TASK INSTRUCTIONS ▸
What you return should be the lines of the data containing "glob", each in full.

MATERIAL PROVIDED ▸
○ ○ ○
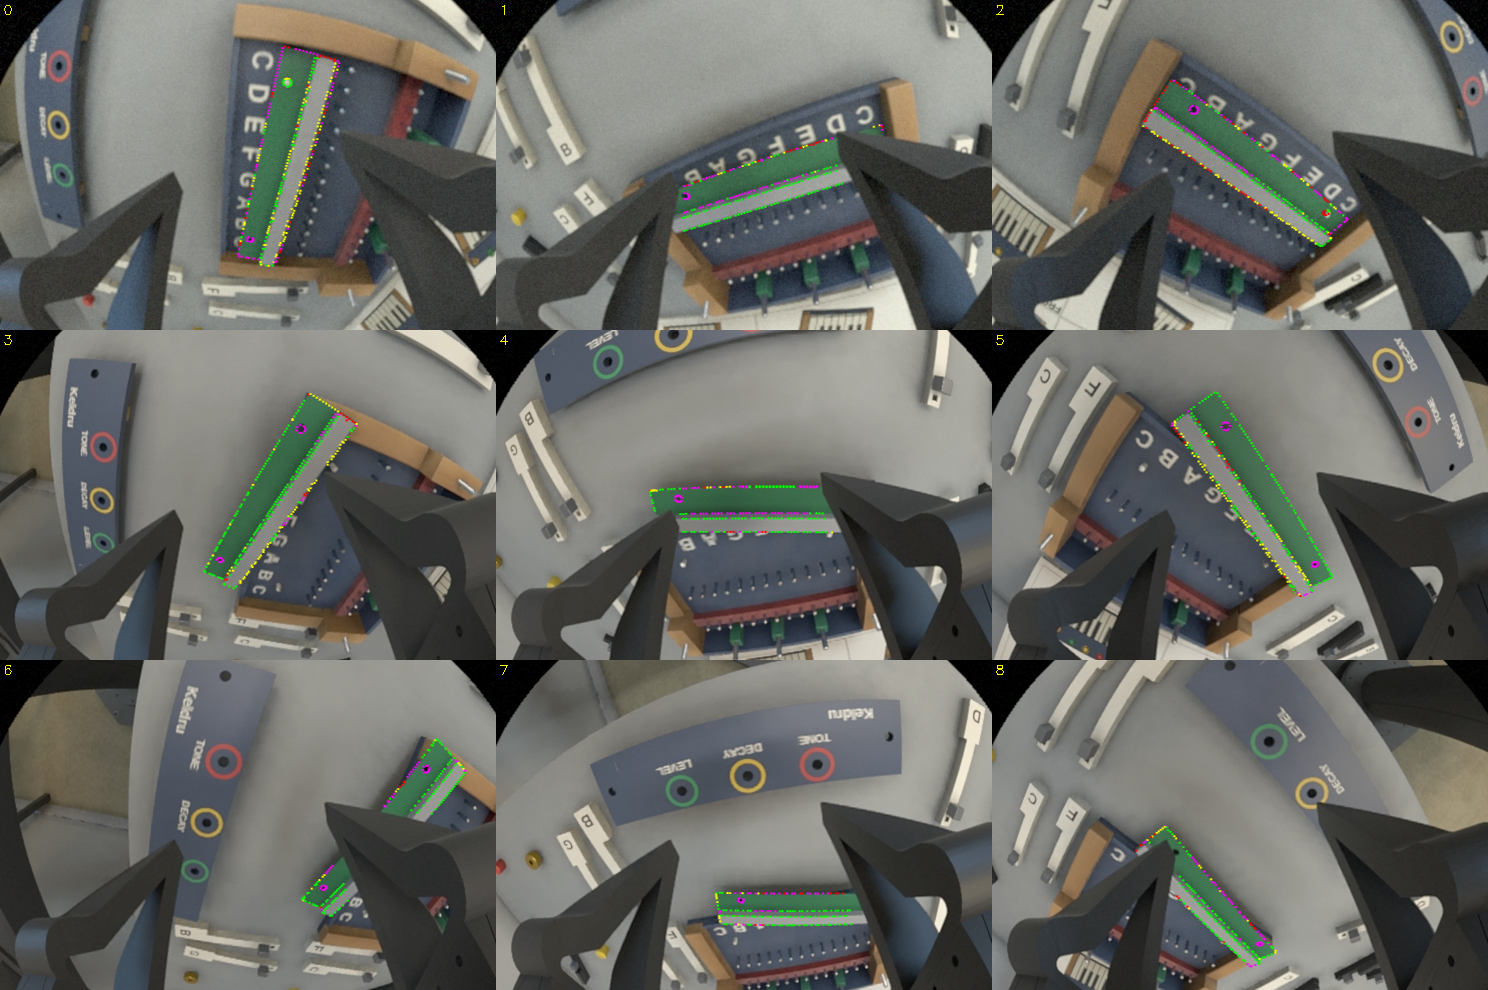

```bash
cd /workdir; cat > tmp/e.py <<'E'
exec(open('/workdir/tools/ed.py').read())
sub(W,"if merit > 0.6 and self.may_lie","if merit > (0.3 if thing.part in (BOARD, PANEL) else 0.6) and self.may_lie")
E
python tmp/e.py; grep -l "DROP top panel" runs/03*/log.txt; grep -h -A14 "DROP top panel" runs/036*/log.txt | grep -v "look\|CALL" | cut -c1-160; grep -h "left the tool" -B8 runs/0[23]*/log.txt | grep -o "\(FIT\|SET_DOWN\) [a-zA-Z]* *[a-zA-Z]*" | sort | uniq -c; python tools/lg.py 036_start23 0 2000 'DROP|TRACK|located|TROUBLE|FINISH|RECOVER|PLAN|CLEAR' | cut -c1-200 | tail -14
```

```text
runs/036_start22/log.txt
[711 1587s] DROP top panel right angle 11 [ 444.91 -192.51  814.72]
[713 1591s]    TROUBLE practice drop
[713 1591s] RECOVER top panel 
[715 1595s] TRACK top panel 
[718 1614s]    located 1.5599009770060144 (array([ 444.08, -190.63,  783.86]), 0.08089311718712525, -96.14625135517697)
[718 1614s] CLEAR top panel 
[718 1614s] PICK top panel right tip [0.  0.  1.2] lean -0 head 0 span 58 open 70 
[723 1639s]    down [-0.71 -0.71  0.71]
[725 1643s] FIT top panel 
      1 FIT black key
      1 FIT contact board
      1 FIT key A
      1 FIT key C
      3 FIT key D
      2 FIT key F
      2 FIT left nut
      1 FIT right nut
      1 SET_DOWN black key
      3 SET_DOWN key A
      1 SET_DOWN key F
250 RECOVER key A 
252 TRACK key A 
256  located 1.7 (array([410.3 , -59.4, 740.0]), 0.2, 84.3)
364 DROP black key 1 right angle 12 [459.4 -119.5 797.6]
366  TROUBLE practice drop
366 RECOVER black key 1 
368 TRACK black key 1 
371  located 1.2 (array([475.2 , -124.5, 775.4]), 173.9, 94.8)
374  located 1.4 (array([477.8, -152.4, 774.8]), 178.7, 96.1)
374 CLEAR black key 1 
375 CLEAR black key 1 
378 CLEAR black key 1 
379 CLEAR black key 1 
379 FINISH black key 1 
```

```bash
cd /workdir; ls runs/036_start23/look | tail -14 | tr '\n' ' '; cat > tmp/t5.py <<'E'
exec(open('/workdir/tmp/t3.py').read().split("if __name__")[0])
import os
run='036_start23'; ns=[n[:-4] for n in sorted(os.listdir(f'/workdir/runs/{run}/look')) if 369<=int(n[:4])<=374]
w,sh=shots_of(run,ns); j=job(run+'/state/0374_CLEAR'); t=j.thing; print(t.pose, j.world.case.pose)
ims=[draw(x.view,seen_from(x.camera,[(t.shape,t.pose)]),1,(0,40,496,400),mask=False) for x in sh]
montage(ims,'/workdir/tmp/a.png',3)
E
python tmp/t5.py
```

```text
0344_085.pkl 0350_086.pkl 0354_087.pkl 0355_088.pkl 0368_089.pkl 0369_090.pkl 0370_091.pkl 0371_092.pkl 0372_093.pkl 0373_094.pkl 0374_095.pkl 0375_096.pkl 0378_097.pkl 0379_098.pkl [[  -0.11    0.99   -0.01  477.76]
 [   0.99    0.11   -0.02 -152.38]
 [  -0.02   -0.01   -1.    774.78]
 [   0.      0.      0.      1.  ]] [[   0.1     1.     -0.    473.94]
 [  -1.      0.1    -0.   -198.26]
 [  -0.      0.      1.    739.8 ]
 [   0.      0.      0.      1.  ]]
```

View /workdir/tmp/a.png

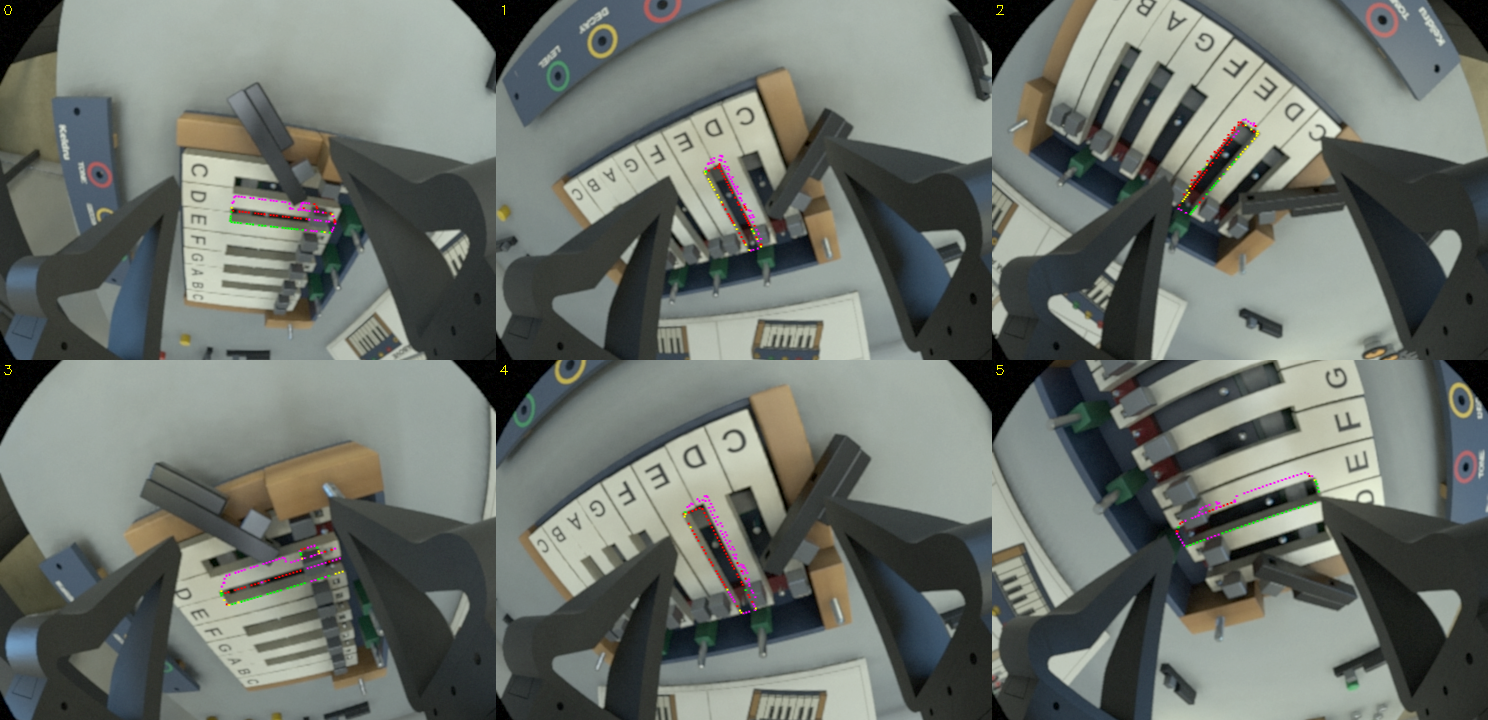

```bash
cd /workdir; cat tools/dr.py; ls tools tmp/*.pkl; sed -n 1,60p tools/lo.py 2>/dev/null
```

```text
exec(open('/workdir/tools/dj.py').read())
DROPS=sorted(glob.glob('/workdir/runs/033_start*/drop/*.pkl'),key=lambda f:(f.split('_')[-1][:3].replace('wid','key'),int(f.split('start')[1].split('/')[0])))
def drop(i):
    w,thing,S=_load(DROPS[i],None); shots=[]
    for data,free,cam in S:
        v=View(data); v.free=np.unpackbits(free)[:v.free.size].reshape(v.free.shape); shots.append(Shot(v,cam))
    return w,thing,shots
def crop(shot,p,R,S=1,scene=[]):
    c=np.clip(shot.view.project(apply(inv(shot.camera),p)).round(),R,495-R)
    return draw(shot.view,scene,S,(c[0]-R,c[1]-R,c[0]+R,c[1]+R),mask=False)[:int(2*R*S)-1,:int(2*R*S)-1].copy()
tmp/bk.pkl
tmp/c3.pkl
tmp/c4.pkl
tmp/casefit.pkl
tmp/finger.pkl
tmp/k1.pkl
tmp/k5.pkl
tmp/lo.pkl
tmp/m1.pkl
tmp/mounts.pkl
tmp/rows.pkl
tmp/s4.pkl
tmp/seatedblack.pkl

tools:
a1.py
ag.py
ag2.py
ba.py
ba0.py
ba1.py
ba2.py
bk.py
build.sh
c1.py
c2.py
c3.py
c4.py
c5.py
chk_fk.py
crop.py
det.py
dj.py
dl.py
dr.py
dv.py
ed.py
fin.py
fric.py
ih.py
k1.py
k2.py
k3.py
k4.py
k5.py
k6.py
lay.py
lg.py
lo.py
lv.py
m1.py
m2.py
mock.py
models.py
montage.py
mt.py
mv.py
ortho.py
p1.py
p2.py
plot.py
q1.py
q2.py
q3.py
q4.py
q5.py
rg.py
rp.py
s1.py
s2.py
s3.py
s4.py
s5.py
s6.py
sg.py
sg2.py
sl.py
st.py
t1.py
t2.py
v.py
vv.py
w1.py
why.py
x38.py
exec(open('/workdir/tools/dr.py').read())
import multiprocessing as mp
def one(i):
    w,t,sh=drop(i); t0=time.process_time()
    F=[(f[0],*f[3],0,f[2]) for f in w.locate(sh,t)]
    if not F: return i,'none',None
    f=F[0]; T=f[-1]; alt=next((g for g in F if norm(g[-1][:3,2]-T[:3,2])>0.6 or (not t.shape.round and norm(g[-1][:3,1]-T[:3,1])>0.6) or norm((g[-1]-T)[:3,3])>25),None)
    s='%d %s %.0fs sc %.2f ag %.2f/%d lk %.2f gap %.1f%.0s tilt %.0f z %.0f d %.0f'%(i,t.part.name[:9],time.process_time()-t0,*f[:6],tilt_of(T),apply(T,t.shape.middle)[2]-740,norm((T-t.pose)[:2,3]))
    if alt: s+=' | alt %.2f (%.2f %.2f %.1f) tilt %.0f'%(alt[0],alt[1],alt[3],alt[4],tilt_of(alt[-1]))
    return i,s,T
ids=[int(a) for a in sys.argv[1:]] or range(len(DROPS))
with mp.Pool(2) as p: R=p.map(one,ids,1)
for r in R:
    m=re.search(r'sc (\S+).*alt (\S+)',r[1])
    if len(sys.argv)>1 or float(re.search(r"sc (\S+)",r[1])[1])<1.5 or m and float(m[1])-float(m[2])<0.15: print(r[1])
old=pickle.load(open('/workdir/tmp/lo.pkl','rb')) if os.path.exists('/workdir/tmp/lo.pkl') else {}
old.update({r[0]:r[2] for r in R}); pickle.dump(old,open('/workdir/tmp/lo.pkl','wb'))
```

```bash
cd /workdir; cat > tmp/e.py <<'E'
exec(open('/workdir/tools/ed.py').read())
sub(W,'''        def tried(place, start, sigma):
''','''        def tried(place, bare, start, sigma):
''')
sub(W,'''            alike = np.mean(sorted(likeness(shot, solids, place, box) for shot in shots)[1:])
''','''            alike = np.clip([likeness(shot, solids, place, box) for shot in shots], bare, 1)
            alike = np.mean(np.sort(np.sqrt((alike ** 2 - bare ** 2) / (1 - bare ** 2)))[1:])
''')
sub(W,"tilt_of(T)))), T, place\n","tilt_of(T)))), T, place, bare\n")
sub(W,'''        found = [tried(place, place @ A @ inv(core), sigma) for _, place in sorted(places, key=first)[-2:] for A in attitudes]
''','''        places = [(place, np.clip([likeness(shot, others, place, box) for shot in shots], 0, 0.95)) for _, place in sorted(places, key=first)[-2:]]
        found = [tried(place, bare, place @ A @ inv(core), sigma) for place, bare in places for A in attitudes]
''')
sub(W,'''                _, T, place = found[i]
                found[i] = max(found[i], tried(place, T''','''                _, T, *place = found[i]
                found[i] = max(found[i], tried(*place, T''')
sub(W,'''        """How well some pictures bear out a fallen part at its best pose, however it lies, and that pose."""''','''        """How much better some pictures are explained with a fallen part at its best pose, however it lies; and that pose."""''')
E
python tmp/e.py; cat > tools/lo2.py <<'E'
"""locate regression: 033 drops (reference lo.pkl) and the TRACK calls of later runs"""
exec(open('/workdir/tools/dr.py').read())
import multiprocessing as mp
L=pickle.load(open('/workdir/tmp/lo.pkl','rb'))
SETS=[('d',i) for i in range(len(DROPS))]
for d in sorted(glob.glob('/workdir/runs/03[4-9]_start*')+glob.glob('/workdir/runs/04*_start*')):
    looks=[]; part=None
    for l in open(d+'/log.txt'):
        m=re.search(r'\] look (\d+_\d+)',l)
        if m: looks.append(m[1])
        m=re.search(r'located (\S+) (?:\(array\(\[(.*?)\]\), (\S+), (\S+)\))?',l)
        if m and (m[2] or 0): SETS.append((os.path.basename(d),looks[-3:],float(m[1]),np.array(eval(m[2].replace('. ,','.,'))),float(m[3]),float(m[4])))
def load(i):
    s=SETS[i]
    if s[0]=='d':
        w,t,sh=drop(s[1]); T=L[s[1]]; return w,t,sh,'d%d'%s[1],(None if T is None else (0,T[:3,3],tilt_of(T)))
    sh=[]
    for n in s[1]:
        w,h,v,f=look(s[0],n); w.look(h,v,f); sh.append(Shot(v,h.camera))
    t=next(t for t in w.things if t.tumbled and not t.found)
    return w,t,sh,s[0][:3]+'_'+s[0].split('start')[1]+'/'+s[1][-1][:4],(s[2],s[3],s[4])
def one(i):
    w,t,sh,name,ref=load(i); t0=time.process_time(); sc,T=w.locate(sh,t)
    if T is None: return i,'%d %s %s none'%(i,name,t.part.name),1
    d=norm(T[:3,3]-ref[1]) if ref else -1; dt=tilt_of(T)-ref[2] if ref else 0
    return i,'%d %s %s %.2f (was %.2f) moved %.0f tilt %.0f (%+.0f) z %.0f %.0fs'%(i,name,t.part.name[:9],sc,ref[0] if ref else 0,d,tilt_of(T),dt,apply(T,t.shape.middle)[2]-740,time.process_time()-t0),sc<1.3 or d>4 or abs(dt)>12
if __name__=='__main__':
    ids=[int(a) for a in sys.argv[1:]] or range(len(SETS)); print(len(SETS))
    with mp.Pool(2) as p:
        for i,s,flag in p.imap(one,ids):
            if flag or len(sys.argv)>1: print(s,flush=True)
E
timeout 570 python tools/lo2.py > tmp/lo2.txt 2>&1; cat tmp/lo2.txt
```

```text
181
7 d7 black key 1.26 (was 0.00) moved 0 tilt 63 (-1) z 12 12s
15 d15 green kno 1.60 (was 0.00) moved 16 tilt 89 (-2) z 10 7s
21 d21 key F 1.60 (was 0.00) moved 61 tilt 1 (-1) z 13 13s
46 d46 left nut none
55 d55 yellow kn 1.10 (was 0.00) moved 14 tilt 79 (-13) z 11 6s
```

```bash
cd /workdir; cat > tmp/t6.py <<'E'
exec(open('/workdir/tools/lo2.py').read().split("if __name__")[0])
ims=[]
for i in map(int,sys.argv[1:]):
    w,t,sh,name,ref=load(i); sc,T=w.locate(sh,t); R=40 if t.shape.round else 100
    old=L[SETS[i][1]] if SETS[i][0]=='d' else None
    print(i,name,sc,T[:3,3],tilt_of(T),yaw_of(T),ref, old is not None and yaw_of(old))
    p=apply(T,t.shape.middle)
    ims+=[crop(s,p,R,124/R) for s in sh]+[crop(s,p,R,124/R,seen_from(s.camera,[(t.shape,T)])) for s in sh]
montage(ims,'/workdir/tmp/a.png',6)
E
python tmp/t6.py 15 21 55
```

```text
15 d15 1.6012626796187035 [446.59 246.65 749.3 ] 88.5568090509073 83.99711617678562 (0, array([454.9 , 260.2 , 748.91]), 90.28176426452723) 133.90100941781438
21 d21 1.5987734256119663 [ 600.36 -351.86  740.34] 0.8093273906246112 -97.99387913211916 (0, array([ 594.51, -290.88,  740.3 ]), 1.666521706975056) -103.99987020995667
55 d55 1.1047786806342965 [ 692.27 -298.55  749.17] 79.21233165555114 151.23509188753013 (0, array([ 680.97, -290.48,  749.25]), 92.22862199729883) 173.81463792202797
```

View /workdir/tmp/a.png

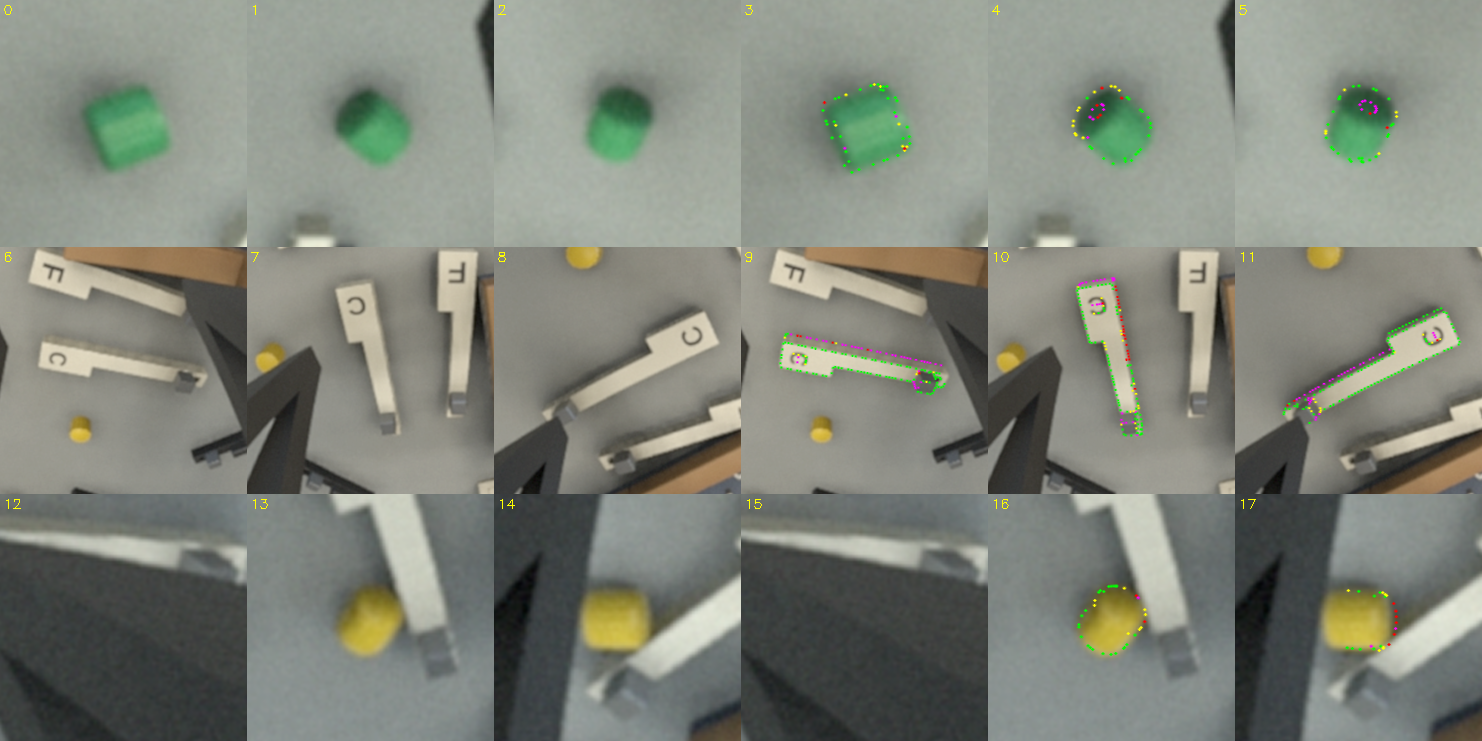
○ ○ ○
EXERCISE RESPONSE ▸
DROPS=sorted(glob.glob('/workdir/runs/033_start*/drop/*.pkl'),key=lambda f:(f.split('_')[-1][:3].replace('wid','key'),int(f.split('start')[1].split('/')[0])))
for d in sorted(glob.glob('/workdir/runs/03[4-9]_start*')+glob.glob('/workdir/runs/04*_start*')):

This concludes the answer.